Многие белки синтезируются в неактивном виде (предшественники) и после схождения с рибосом подвергаются постсинтетическим структурным модификациям. Эти конформационные и структурные изменения полипептидных цепей получили название посттрансляционных изменений. Они включают удаление части полипептидной цепи (частичный протеолиз), ковалентное присоединение одного или нескольких низкомолекулярных лигандов, связывание между собой субъединиц олигомерного белка, приобретение белком нативной конформации (фолдинг).

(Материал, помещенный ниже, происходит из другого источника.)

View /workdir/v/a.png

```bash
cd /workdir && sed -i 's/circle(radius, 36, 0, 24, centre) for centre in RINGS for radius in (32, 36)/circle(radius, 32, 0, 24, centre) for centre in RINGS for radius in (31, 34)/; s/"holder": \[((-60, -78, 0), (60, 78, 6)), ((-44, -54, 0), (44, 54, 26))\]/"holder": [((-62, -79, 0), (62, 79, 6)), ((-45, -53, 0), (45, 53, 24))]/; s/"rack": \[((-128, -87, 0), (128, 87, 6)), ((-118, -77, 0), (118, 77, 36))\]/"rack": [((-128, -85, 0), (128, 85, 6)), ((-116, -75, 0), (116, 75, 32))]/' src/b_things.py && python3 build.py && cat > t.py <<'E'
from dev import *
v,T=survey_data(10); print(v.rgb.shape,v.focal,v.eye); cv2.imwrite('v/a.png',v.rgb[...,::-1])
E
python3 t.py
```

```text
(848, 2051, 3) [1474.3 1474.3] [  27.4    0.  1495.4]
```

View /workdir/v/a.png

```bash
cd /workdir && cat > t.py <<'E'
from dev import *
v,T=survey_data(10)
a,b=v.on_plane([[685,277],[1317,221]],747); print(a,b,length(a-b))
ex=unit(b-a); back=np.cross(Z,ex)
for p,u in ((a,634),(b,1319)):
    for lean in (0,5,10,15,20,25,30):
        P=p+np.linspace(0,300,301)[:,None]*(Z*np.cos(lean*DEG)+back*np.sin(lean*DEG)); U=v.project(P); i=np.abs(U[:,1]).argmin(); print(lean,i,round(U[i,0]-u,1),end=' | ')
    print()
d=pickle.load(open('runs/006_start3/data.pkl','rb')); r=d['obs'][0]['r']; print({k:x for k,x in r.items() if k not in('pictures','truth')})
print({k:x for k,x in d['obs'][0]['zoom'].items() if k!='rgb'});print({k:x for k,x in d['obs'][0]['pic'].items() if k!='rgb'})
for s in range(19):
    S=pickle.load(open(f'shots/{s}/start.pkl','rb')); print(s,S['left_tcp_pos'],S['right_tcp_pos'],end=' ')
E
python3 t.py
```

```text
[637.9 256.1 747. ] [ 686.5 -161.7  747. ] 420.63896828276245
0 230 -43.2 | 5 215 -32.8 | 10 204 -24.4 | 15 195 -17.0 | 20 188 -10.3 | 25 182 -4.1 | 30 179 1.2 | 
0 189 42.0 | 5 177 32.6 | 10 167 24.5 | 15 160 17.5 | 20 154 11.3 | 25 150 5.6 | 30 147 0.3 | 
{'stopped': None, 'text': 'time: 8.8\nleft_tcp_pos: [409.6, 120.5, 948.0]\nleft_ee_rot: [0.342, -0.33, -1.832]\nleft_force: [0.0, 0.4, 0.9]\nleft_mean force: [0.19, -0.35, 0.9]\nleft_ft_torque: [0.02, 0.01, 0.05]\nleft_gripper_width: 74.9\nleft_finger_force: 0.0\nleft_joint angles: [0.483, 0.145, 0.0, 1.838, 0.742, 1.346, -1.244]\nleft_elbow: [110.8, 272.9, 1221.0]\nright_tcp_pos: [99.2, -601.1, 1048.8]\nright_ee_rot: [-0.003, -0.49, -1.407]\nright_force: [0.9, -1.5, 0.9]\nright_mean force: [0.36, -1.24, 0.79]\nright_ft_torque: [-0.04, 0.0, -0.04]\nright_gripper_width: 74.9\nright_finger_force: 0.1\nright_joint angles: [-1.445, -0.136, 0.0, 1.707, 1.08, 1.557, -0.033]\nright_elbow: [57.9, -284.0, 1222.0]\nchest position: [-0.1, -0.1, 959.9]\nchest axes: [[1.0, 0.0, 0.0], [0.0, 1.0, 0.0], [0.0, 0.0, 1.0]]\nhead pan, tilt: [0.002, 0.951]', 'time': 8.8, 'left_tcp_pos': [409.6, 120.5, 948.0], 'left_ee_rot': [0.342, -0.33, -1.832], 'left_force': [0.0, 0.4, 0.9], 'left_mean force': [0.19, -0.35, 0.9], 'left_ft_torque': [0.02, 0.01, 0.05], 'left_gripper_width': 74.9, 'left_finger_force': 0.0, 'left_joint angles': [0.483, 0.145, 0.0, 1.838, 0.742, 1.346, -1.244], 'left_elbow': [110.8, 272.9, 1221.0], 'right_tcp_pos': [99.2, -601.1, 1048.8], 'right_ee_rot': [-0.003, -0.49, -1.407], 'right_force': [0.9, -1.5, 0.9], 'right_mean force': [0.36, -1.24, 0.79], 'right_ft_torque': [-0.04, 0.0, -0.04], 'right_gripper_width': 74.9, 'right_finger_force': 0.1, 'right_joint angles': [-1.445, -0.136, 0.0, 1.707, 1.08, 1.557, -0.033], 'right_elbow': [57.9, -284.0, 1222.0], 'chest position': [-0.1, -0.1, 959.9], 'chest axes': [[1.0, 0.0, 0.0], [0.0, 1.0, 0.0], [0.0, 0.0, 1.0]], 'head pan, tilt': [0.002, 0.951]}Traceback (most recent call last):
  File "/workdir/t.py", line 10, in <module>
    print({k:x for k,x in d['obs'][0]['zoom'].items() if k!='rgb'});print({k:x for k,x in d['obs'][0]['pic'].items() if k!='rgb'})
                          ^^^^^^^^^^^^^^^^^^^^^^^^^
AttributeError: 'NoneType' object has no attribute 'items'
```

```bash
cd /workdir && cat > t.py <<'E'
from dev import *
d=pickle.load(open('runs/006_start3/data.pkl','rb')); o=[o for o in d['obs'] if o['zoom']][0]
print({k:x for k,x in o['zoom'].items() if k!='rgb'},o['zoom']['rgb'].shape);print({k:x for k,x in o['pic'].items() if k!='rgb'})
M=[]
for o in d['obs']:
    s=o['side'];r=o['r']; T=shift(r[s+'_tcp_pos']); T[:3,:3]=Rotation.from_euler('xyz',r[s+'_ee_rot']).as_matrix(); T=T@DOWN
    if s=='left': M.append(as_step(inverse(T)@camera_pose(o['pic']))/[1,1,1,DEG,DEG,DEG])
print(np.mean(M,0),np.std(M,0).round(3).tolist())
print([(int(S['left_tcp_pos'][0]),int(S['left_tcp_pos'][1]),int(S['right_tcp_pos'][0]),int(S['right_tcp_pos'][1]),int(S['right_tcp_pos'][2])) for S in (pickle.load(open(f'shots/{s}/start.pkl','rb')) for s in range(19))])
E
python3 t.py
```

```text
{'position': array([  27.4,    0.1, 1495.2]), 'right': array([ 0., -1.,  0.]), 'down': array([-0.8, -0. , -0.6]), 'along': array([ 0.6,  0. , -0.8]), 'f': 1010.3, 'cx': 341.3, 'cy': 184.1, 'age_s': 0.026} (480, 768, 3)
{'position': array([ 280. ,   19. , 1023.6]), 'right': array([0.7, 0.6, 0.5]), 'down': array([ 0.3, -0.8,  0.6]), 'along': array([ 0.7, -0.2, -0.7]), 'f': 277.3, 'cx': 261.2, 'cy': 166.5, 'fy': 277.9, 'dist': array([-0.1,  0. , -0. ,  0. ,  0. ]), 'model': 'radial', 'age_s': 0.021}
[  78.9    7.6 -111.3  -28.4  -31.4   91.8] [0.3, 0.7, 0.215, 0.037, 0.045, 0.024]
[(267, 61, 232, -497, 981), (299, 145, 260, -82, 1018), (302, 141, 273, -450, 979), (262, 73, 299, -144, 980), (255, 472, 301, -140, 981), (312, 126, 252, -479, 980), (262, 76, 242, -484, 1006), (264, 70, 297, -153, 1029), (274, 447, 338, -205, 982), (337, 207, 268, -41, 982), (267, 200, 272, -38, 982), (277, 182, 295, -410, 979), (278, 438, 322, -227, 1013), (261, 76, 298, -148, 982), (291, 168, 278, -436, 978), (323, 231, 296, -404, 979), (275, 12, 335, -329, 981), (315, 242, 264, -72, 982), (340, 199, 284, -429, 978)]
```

При частичном протеолизе, например, неактивные предшественники секретируемых ферментов – зимогены – образуют активный фермент после расщепления по определенным участкам молекулы. Наглядным примером последовательного протеолиза служит и образование активных форм инсулина или глюкагона из препрогормонов.
В ходе ковалентных модификаций структурные белки и ферменты могут активироваться или инактивироваться в результате присоединения различных химических групп: фосфатных, ацильных, метильных, олигосахаридных и др. Многочисленным модификациям подвергаются боковые радикалы некоторых аминокислот: в тиреоглобулине йодируются остатки тирозина, в факторах свертывания крови карбоксилируются остатки глутамата, в цепях тропоколлагена гидроксилируются остатки пролина и лизина.
У некоторых белков на N-конце имеются короткие последовательности гидрофобных аминокислотных остатков, которые называют сигнальными последовательностями. Эти участки играют важную роль в транспорте белков через мембраны. В процессе переноса через мембрану сигнальная последовательность отщепляется сигнальной пептидазой. В итоге белок приобретает функциональную активность, оказавшись в соответствующей органелле или вне клетки.
Существование посттрансляционной модификации расширяет возможности клеток в регуляции метаболизма. Изменения количества или активности ферментов, участвующих в модификации белков, приводят к снижению или увеличению концентрации последних, что отражается на скорости соответствующих процессов.